Check resistances with a digital multimeter. I'm assuming that you didn't burn anything up otherwise I'm sure you would have noted that. You probably opened a resistor or unsoldered some joint on accident.

If you actually try, you might be able to make your first fix to something you built. :)
 
Checking amperage and seeing sparks...but the fuse isn't blown. Yeah, you could've fried a resistor or something, I guess...
 
GigaForce310 said:
On that note, I've seen fuses that are open but appear to still be intact.

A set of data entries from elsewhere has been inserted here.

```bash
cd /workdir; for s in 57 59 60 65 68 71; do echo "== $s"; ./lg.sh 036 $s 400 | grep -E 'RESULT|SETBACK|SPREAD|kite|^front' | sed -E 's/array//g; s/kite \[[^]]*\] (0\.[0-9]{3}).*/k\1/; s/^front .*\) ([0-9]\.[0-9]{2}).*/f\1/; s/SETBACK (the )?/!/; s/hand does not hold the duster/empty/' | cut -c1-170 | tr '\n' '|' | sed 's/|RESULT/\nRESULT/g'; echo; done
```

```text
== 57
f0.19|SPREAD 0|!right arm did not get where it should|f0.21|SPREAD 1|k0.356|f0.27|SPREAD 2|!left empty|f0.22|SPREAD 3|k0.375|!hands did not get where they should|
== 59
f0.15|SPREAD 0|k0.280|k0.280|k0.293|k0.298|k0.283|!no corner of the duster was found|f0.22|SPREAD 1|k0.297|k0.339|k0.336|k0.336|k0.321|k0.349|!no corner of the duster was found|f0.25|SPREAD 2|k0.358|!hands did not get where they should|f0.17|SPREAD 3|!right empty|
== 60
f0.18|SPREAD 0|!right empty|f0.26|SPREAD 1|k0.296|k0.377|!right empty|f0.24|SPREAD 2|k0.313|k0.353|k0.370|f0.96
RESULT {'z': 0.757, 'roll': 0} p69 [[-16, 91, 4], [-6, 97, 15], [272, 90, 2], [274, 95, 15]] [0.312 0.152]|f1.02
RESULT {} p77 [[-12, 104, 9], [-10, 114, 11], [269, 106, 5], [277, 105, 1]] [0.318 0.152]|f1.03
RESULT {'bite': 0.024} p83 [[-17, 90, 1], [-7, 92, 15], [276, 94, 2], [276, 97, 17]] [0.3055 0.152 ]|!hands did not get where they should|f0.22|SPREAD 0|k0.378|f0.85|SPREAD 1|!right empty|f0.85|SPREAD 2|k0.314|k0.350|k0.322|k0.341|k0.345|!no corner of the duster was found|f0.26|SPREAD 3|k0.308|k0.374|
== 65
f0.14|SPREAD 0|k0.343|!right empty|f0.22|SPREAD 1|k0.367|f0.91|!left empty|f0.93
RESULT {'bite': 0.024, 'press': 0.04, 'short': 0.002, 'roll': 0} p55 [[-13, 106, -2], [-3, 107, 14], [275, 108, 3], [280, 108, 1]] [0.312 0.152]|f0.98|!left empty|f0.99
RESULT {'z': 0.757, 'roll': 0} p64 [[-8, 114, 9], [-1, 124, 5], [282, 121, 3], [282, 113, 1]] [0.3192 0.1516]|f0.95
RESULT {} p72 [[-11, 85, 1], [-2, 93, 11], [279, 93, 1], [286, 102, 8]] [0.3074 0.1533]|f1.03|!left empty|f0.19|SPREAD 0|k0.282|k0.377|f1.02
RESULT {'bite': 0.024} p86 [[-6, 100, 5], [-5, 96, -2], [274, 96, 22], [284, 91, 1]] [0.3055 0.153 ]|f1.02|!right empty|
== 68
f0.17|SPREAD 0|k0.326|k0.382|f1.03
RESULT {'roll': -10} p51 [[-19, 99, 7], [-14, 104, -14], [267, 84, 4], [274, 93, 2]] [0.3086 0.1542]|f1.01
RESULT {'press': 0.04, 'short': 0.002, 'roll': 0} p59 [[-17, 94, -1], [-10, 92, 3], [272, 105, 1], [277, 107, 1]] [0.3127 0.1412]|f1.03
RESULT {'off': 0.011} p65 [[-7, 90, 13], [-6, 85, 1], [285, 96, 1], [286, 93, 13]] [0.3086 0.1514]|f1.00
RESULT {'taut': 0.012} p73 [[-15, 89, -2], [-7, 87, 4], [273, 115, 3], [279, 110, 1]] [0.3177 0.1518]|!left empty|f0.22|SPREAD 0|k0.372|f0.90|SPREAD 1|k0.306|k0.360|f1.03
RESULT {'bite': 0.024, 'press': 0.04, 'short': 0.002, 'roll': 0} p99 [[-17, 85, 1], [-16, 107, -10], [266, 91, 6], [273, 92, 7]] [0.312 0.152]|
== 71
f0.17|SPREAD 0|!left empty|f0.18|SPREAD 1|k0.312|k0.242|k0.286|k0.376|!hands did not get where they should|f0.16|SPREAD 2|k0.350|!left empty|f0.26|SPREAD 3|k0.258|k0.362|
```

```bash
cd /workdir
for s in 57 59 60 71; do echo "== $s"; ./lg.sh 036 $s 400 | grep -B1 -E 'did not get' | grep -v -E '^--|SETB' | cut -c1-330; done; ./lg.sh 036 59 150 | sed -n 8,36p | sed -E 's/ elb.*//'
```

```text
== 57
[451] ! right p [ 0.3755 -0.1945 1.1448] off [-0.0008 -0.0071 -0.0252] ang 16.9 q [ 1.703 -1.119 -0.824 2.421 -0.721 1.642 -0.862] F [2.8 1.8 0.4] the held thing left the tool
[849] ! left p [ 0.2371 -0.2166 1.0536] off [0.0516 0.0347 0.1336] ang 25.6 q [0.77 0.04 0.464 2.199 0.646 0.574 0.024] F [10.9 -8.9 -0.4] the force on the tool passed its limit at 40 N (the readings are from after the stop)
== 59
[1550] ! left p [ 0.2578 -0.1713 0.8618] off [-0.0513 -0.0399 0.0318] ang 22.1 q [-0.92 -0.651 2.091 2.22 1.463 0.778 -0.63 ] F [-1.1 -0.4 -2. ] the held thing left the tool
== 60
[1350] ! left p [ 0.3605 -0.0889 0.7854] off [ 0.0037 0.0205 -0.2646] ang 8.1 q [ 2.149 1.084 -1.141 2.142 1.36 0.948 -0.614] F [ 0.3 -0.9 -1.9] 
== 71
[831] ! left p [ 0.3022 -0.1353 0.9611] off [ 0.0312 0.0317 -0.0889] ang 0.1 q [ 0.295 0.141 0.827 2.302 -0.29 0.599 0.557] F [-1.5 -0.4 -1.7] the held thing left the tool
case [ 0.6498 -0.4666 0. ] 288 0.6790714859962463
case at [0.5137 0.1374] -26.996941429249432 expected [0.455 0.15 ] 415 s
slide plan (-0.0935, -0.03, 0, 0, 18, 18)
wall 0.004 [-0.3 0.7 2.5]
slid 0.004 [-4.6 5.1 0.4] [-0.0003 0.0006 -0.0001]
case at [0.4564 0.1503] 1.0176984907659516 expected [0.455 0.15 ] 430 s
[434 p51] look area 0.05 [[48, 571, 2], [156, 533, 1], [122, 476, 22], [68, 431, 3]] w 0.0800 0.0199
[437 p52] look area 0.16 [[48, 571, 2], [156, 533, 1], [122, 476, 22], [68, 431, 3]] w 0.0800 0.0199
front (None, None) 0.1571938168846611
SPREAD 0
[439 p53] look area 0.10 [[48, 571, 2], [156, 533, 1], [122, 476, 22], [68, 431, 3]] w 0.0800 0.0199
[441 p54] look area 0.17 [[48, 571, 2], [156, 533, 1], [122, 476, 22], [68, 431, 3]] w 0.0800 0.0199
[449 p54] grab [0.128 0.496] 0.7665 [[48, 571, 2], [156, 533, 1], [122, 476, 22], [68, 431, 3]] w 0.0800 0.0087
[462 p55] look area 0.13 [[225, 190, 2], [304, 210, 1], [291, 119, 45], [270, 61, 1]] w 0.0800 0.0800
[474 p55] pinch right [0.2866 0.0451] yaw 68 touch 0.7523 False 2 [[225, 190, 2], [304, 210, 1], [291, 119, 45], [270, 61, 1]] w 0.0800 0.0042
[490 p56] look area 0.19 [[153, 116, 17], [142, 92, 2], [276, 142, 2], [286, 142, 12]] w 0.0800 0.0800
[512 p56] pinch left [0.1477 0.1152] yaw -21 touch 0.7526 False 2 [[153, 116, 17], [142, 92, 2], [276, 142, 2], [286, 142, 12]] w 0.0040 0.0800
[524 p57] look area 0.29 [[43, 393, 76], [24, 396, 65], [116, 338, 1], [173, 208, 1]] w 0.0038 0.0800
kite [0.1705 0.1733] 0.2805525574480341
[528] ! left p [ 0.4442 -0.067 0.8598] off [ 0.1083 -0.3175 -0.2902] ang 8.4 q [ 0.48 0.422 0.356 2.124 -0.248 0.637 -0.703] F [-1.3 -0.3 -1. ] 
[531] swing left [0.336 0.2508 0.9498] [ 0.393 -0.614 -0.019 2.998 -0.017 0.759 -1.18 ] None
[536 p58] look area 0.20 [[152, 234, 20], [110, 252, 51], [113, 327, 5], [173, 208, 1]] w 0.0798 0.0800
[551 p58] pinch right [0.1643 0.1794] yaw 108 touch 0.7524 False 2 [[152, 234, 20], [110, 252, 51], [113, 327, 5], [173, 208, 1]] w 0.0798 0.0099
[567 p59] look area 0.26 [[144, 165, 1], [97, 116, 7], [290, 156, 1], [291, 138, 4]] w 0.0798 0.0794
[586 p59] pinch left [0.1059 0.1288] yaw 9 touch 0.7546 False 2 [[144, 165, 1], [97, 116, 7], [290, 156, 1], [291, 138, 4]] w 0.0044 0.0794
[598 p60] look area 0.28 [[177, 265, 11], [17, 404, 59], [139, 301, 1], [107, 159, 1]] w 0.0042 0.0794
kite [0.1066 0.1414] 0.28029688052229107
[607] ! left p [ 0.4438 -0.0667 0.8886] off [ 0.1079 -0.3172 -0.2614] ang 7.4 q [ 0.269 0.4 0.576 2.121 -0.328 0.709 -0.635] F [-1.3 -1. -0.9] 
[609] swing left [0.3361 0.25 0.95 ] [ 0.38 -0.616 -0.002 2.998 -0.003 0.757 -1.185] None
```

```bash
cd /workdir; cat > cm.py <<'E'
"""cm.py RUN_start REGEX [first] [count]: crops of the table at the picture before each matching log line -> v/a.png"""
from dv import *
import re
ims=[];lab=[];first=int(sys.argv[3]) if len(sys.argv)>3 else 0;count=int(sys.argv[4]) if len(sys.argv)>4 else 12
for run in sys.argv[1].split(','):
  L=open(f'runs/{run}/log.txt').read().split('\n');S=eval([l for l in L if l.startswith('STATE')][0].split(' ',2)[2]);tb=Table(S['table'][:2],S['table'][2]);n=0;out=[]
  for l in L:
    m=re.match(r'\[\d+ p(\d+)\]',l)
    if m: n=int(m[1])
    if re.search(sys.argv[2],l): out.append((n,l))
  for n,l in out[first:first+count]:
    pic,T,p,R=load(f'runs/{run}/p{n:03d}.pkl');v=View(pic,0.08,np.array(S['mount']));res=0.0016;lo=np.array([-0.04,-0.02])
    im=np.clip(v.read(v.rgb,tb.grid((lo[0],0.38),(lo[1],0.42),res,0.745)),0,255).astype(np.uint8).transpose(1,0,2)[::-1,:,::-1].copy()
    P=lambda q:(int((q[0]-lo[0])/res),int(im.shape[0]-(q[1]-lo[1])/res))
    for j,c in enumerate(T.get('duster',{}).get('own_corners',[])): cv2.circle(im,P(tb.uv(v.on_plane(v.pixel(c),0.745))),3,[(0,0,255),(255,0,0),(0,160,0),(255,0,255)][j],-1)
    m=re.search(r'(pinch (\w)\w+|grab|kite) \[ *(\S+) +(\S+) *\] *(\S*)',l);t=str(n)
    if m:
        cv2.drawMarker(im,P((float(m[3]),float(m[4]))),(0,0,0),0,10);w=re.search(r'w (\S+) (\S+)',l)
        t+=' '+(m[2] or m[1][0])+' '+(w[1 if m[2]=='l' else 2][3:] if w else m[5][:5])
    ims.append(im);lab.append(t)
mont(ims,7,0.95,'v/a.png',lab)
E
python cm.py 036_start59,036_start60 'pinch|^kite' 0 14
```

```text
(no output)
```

Yup, I have seen fuses that looked good but weren't. Check the fuse with another multimeter.
 
yeah check the fuse.
You shouldent use a multimeter to mesure battery current, batteries, when shorted will load over 30A. Even a small 1.5v 1000mah rechargeable batt will put out over 20 instantaneous amps for a short period. Batteries should be messured by using their printed rating, or if none is available draw a known amperage from the battery from fully charged to dead. mesure the time and you have your current rating.
ex.
If 1 amp is drawn from a battery and it lasts 30 min. the battery is 500mah.
 
If you didn't use a resister between the battery and the device that could be why. We were doing this exact thing in our physics class and our teacher warned us that when using the particular analog multimeters we had, if you connected the leads without a resistor, or tried to measure the current of a battery without a resistor in between, the device would draw "infinite current" and fry.